Sujit De,
On December 9, 1950, Sri Aurobindo’s body was laid to rest in Pondicherry. He lived in Pondicherry from April 1910 to December 1950. During those forty years, he engaged in a new system of spiritual development which he called the Integral Yoga. As evolutionary progress being central to his philosophy, he let his spiritual force work for it and categorically stated his opinion on many national and international issues.
His far-sighted views on many issues are still relevant and deserve our attention. Now, let us focus on two of them where not only did he declare his stand clearly but also worked for what he viewed would help evolutionary progress.
He had the foresight about the necessity of socialist revolution for our evolutionary progress. He wrote, “There is to be equality of opportunity for all, but also of status for all, for without the last the first cannot be secured; even if it were established, it could not endure (The Human Cycle: The Psychology of Social Development – page 201). On October Revolution he said to AB Purani that he was one of the influences that worked to make it a success (Evening Talks with Sri Aurobindo – Page 474).
We cannot deny the contribution of October Revolution towards human evolution. That brute capitalism made poor children die young after working as chimney sweepers, gives us enough reason to tip our hats to his foresight. Let us recall a line of William Blake’s poem, “The Chimney Sweeper: When my mother died I was very young”, “So your chimneys I sweep & in soot I sleep.”
As a result of October revolution many socialist states emerged to take care of the potentialities in every human being. Human evolution again discarded dictatorship of the proletariat of socialism as it had earlier thrown out laissez-faire liberty of market players. But contribution of socialism in human evolution can never be denied as modern welfare states have come to balance between liberty of capitalism and equality of socialism.
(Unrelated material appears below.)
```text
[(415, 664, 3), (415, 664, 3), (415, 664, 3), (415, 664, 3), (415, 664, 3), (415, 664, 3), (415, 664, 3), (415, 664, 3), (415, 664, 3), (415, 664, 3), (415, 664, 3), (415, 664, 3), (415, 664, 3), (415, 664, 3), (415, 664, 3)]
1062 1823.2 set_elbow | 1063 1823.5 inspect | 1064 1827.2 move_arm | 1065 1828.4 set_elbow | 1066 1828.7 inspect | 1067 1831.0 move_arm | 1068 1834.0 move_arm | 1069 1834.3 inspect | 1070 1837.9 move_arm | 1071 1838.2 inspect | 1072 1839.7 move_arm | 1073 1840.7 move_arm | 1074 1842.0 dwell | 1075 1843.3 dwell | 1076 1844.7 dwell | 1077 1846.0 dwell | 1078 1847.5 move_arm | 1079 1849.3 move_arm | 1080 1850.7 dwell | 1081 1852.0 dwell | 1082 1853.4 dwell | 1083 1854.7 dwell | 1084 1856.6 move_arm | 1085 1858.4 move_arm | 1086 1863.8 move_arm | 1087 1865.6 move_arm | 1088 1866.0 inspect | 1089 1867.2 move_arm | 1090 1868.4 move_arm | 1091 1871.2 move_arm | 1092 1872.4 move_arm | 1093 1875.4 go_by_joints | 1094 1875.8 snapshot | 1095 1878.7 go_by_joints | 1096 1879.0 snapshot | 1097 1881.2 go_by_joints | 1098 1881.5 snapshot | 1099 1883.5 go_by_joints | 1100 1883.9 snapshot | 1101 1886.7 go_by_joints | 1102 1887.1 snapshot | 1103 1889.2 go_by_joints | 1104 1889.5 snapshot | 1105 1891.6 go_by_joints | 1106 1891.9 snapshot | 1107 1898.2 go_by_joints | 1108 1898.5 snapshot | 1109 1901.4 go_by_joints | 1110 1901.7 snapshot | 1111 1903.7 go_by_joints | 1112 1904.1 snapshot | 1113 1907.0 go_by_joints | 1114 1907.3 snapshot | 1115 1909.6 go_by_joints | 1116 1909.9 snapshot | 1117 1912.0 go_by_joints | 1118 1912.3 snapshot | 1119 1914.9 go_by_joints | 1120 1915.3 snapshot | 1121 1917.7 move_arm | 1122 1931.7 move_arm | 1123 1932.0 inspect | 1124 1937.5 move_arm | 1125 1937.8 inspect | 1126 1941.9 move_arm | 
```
All modern welfare states including the United States of America have accepted the ideas of socialism in their policy of giving social security to the people like health care and handsome allowance for the unemployed. As a matter of fact, a truly welfare state is more inclined to socialism than far right capitalism. The Indian Constitution has embraced the spirit of socialism in the Preamble and in the Directive Principles of State Policy “to secure a social order for the promotion of welfare of the people.”
Again he did not restrict himself by expressing his views against the Nazis but also used his force against it in the Second World War much to the dislike of many people in Pondicherry Ashram in particular and in India in general. They failed to understand why Sri Aurobindo who once suffered at the hands of the British, was opposing an enemy of the British and the Allies. As a matter of fact, many Indians at that time were happy that England was attacked because of their hatred of British domination.
But he clearly wrote in a letter, “Avowedly and openly, Nazi Germany today stands for the reversal of this evolutionary tendency, for the destruction of the new international outlook, the new Dharma, for a reversion not only to the past, but to a far-back primitive and barbaric ideal (Letters on Himself and the Ashram, Page – 215). He followed the second world war in every possible detail from reading newspapers to listening to the news bulletins of the BBC. He did whatever he could spiritually to defeat the Axis Powers. That Nazis used a phobia called antisemitism to kill 6 million Jews in the Holocaust was one of the many reasons to admire his foresight about the danger of Nazism.
Rabindranath Tagore wrote in his long poem, Namaskar, “Aurobindo, take the salute of Rabindra”. Tagore went on to describe him in the poem as the saviour with the lamp of God. That he really was.